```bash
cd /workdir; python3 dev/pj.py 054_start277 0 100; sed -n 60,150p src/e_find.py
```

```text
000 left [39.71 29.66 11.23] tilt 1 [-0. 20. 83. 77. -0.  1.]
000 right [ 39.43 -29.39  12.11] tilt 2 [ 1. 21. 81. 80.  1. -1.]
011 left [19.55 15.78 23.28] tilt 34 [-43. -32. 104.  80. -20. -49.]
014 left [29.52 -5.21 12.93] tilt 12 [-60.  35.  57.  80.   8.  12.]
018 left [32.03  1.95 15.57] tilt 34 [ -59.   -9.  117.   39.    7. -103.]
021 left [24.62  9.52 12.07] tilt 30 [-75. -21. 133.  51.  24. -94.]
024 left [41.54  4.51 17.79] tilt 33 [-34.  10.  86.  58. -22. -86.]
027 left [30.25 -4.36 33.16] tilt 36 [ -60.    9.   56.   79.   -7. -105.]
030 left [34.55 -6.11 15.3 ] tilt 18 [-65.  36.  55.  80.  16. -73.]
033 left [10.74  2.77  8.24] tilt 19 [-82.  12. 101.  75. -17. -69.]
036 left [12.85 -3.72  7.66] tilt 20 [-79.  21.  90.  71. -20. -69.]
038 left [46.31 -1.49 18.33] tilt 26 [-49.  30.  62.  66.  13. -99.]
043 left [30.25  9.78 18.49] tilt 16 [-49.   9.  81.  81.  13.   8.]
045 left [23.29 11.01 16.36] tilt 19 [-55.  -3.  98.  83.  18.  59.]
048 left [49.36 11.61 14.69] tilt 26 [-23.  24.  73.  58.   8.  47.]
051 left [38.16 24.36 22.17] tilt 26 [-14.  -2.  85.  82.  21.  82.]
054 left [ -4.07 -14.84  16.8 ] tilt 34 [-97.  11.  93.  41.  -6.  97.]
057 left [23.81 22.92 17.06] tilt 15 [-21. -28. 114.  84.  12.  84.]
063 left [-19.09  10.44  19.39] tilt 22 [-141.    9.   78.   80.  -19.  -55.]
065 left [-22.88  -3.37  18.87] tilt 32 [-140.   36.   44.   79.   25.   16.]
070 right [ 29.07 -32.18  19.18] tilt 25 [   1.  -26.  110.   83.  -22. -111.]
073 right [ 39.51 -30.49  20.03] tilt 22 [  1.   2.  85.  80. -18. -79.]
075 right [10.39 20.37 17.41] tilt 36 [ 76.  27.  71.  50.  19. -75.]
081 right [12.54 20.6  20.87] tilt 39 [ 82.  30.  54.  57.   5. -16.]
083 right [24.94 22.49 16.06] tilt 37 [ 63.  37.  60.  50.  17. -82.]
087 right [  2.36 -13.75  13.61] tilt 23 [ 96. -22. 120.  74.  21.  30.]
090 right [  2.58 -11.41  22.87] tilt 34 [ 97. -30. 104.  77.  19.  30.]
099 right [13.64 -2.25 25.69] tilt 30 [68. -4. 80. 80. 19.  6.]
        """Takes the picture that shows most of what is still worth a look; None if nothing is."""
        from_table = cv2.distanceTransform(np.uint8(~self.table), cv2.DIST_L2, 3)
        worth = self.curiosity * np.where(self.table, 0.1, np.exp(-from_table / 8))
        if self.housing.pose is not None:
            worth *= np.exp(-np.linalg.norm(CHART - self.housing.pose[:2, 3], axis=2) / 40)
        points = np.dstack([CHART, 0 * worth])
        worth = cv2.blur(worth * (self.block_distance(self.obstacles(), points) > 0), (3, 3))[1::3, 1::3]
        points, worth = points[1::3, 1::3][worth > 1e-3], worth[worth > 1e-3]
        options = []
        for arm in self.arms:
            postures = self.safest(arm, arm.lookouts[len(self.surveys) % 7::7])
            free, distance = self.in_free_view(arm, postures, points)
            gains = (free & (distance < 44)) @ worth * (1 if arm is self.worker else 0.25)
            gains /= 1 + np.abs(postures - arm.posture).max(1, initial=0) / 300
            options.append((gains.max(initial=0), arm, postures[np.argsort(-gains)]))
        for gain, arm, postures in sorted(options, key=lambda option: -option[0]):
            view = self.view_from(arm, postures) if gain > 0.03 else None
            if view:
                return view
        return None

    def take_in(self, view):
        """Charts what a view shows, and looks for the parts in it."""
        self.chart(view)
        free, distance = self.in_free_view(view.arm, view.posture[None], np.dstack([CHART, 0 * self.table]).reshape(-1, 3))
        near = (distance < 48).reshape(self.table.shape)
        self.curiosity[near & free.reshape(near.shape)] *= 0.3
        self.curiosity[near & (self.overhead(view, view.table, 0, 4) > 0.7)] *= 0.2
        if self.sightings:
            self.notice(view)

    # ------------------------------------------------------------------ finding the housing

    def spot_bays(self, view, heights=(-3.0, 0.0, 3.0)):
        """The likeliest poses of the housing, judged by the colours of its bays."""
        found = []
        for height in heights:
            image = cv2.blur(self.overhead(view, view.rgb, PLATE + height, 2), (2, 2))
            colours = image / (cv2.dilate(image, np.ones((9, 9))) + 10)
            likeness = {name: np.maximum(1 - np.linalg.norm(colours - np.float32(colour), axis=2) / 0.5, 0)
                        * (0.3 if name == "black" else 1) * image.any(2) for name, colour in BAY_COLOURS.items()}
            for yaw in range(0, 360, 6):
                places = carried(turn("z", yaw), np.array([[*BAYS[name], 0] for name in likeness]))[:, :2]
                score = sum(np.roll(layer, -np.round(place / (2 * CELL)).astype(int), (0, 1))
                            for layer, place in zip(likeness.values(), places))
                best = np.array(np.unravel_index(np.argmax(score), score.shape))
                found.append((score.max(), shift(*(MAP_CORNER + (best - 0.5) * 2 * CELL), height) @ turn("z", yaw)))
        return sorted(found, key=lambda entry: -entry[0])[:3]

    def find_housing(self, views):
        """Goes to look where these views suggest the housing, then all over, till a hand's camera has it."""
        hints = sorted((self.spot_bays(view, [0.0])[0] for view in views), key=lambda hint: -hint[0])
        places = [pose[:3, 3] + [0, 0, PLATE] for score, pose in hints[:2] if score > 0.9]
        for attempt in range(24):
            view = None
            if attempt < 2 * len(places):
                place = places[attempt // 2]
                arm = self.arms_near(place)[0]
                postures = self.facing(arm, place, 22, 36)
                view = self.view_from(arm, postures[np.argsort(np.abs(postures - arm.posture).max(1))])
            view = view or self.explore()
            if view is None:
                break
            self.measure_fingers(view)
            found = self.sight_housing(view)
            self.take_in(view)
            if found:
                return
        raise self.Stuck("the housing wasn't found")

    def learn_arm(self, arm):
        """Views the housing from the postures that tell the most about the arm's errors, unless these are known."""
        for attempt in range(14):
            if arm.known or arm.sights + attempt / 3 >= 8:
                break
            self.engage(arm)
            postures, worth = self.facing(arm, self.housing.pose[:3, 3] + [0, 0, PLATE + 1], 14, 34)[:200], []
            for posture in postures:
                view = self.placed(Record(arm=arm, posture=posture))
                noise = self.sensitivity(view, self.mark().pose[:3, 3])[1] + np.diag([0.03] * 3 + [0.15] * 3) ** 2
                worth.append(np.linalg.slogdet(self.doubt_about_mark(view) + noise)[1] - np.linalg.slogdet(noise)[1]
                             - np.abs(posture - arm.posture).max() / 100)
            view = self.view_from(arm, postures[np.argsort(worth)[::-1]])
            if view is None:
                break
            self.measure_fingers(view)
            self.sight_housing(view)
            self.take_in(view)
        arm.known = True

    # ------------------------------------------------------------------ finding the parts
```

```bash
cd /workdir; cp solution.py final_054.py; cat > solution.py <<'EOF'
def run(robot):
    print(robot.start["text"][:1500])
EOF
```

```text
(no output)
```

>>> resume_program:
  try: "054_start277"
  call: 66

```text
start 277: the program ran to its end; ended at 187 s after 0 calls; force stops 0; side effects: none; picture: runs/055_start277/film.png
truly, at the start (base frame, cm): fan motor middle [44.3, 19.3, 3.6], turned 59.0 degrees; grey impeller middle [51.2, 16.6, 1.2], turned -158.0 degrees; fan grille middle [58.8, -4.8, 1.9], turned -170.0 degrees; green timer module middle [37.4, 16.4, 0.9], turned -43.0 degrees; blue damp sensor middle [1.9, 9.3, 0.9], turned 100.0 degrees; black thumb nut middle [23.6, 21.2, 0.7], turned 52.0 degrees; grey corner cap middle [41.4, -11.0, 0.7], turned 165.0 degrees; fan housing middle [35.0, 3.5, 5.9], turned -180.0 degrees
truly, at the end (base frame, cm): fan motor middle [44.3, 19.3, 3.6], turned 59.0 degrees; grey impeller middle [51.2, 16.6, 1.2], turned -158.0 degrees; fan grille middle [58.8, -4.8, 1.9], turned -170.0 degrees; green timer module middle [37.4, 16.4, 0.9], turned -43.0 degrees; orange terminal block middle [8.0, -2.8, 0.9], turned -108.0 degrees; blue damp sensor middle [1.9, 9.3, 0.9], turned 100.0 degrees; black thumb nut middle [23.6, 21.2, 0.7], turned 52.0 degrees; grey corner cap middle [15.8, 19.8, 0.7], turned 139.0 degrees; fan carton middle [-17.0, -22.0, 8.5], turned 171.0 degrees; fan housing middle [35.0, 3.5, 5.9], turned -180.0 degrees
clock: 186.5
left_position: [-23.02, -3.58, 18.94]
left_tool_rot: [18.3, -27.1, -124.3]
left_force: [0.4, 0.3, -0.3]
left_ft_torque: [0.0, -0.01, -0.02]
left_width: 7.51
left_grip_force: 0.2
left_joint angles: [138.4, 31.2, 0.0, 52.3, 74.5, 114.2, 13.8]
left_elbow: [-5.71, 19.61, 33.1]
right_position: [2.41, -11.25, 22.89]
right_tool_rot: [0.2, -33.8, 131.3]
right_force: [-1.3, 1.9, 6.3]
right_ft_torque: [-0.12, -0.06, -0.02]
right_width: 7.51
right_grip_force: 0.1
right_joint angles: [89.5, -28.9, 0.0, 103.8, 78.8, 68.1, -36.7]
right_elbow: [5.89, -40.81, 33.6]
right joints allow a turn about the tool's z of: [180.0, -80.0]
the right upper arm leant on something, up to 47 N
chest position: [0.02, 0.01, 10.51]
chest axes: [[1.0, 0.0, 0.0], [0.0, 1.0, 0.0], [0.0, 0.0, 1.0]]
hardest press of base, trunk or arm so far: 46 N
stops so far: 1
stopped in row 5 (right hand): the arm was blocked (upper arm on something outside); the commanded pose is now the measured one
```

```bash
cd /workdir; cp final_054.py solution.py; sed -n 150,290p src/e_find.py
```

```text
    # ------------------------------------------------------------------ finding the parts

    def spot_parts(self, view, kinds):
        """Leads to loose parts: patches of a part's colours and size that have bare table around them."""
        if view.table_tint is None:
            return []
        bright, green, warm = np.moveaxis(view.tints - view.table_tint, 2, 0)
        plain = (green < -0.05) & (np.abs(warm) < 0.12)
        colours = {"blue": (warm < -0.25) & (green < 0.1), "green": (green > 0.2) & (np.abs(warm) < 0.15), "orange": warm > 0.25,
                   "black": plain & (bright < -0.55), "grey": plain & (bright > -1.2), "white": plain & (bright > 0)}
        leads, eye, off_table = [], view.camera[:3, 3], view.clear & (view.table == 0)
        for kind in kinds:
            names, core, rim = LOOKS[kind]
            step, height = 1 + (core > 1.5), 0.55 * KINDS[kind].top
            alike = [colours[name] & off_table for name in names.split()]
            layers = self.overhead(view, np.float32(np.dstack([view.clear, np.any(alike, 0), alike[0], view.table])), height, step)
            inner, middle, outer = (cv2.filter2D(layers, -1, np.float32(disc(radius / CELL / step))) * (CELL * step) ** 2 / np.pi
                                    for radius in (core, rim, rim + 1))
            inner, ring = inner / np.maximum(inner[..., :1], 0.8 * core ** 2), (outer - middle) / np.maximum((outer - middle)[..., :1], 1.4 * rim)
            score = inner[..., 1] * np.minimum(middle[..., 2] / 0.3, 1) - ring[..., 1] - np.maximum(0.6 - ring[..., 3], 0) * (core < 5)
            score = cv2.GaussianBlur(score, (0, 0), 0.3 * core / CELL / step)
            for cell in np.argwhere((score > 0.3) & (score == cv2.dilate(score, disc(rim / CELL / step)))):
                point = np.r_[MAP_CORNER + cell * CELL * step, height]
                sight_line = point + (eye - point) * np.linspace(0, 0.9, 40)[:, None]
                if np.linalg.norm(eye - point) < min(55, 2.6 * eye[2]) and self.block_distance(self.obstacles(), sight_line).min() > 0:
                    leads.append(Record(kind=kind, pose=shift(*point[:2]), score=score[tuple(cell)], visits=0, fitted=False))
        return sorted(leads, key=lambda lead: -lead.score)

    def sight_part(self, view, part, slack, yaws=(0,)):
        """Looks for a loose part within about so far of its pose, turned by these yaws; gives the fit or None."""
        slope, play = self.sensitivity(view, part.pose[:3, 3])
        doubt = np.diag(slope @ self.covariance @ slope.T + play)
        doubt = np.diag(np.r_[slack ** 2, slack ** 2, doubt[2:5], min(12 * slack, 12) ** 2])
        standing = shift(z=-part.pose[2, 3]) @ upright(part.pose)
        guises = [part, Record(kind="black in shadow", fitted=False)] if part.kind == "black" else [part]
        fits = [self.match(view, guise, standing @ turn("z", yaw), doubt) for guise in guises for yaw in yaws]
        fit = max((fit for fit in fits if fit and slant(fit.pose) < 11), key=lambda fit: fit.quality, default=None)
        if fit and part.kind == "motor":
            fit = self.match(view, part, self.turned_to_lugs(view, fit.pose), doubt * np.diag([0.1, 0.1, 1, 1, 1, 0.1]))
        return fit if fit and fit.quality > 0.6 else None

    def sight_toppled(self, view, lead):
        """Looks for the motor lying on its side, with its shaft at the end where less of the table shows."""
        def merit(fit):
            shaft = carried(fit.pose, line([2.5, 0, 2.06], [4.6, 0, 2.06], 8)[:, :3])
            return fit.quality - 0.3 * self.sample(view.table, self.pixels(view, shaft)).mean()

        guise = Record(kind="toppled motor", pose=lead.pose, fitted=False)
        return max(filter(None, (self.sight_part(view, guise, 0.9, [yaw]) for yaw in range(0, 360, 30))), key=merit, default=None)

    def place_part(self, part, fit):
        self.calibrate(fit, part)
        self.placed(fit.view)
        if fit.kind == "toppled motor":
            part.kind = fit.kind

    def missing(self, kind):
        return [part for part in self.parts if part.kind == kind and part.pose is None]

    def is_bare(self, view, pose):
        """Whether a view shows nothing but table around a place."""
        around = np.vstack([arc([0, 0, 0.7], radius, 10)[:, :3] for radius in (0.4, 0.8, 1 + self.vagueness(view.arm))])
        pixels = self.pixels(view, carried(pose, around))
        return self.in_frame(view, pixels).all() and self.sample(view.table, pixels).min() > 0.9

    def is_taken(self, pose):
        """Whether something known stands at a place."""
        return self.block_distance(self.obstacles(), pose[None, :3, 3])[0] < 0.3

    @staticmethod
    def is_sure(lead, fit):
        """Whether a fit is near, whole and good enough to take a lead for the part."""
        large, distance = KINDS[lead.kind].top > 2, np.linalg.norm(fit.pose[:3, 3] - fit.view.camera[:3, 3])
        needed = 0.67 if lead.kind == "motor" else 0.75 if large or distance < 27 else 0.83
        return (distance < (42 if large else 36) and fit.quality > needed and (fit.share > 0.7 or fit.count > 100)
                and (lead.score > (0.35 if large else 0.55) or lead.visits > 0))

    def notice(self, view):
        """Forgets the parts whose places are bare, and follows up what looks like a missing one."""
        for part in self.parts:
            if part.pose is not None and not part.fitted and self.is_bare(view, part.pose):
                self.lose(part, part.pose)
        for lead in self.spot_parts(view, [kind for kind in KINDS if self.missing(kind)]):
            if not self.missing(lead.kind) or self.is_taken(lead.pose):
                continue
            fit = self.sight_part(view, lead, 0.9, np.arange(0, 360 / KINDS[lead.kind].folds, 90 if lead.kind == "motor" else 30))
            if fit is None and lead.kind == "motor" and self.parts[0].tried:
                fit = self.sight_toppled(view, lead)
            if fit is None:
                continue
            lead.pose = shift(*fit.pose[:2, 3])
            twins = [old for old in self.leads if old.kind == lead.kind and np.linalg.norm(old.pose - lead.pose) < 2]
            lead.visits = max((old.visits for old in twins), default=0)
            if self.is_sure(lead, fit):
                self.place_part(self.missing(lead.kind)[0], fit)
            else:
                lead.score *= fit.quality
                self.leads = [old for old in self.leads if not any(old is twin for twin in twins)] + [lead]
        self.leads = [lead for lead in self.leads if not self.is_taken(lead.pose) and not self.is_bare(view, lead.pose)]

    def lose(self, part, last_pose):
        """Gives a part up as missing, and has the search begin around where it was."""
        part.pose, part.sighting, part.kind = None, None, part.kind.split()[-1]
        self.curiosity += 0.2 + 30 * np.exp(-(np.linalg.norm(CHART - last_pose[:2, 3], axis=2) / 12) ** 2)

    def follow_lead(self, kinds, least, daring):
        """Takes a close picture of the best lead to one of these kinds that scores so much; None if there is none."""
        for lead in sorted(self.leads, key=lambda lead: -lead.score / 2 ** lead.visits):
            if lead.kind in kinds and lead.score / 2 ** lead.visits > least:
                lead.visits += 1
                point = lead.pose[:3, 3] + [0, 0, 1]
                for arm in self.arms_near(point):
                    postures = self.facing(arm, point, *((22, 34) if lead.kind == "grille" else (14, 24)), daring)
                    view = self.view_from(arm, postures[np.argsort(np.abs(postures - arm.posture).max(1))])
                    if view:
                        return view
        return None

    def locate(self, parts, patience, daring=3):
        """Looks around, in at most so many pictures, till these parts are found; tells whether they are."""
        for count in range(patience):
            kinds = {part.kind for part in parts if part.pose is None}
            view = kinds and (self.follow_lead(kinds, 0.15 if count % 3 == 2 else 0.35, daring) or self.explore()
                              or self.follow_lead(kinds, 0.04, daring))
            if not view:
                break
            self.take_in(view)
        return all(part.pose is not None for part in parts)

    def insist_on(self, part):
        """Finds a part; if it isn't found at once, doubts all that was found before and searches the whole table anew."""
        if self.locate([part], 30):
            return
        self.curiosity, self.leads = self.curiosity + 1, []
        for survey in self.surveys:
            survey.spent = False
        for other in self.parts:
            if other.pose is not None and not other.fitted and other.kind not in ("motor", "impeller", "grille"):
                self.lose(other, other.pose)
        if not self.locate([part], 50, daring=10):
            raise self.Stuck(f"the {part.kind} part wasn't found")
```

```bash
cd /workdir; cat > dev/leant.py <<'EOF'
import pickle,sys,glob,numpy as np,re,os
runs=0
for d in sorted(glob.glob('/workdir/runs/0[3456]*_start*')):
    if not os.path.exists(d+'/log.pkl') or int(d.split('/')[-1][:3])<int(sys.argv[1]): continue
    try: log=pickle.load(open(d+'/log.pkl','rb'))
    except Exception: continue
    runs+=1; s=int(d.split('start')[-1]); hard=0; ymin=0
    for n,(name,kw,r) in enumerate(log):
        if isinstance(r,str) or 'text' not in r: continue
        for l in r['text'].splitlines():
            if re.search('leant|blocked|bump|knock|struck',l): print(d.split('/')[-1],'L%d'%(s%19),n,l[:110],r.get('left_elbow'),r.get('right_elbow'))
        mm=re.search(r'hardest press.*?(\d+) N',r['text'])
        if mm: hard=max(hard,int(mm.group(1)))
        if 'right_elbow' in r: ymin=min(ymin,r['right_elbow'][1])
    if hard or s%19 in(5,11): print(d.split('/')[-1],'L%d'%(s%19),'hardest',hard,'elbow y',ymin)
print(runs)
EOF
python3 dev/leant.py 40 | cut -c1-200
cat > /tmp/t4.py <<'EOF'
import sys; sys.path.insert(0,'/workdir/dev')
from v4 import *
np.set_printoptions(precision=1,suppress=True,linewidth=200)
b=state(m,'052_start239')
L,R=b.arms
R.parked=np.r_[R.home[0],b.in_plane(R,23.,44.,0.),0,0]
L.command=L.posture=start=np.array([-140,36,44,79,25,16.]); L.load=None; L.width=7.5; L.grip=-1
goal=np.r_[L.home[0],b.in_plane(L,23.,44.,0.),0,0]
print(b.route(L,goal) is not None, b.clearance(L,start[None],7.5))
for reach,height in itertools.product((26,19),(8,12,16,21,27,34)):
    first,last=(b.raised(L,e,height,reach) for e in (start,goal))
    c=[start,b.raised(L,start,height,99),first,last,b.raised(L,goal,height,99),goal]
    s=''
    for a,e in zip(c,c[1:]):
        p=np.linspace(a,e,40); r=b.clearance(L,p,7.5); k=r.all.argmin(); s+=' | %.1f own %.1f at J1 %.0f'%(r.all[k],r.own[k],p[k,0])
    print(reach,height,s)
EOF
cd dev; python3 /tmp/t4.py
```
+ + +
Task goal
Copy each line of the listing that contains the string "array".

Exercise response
                places = carried(turn("z", yaw), np.array([[*BAYS[name], 0] for name in likeness]))[:, :2]
                best = np.array(np.unravel_index(np.argmax(score), score.shape))
L.command=L.posture=start=np.array([-140,36,44,79,25,16.]); L.load=None; L.width=7.5; L.grip=-1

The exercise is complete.